I apologize. Truth is, I am a bit of a fukwit. Just ask my friend the wankerer :)
 
Last edited:
Matey mate ...you can see what's been deleted, right ?
I apologize. Truth is, I am a bit of a fukwit. Just ask my friend the wankerer :)
It’s all good. I made the thread because I’m genuinely interested in how Australian members think about Australia Day. Maybe it is only big on the East Coast. That was news to me - so interesting. But there seems to be growing Culture War battle between those who are proud of it all and want to celebrate the Settlement with a party amd those who are ashamed of it all and want to change the date and mourn the Invasion.

As mentioned in original post, I don’t know what I think so I’m going to spend the day with both groups and see who is more convincing while I have a head full of acid.
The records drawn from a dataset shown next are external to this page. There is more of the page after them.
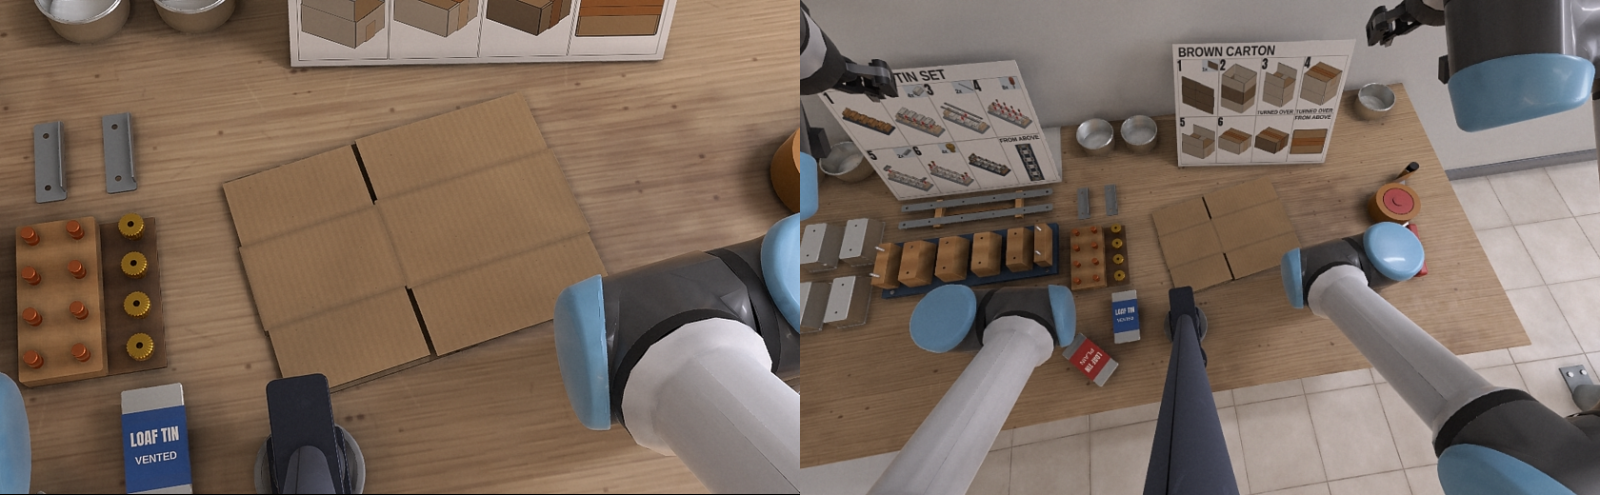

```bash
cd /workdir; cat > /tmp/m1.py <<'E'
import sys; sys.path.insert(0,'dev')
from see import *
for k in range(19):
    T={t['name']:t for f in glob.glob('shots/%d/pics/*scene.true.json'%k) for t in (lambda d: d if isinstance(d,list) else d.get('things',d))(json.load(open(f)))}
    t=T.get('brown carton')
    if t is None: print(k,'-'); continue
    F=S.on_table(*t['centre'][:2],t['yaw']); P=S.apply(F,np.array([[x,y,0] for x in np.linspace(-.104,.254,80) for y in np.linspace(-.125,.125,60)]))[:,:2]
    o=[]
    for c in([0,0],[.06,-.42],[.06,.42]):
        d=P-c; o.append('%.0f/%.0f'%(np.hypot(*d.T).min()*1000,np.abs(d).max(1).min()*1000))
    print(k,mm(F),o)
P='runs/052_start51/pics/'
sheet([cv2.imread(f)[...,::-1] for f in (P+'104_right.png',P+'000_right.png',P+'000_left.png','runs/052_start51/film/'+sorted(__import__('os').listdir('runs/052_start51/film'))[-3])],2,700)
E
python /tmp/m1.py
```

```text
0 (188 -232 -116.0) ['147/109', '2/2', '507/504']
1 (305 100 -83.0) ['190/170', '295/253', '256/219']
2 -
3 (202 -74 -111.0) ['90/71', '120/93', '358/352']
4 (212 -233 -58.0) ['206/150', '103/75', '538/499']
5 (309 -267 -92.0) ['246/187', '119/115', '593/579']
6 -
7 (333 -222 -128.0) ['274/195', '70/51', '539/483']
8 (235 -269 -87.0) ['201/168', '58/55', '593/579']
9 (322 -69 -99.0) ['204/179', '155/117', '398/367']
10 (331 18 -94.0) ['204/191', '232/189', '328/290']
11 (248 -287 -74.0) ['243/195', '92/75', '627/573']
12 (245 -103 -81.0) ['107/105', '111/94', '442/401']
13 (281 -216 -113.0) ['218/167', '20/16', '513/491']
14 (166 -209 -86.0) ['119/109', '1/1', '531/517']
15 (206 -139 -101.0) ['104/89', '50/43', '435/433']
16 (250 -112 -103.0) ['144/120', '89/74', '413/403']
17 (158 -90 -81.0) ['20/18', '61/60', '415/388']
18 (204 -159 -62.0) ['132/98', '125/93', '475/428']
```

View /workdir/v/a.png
I was thinking @Vagabond696 and some other Sydneysiders might be equally curious.
 
It’s all good. I made the thread because I’m genuinely interested in how Australian members think about Australia Day. Maybe it is only big on the East Coast. That was news to me - so interesting. But there seems to be growing Culture War battle between those who are proud of it all and want to celebrate the Settlement with a party amd those who are ashamed of it all and want to change the date and mourn the Invasion.

As mentioned in original post, I don’t know what I think so I’m going to spend the day with both groups and see who is more convincing while I have a head full of acid. I was thinking @Vagabond696 and some other Sydneysiders might be equally curious.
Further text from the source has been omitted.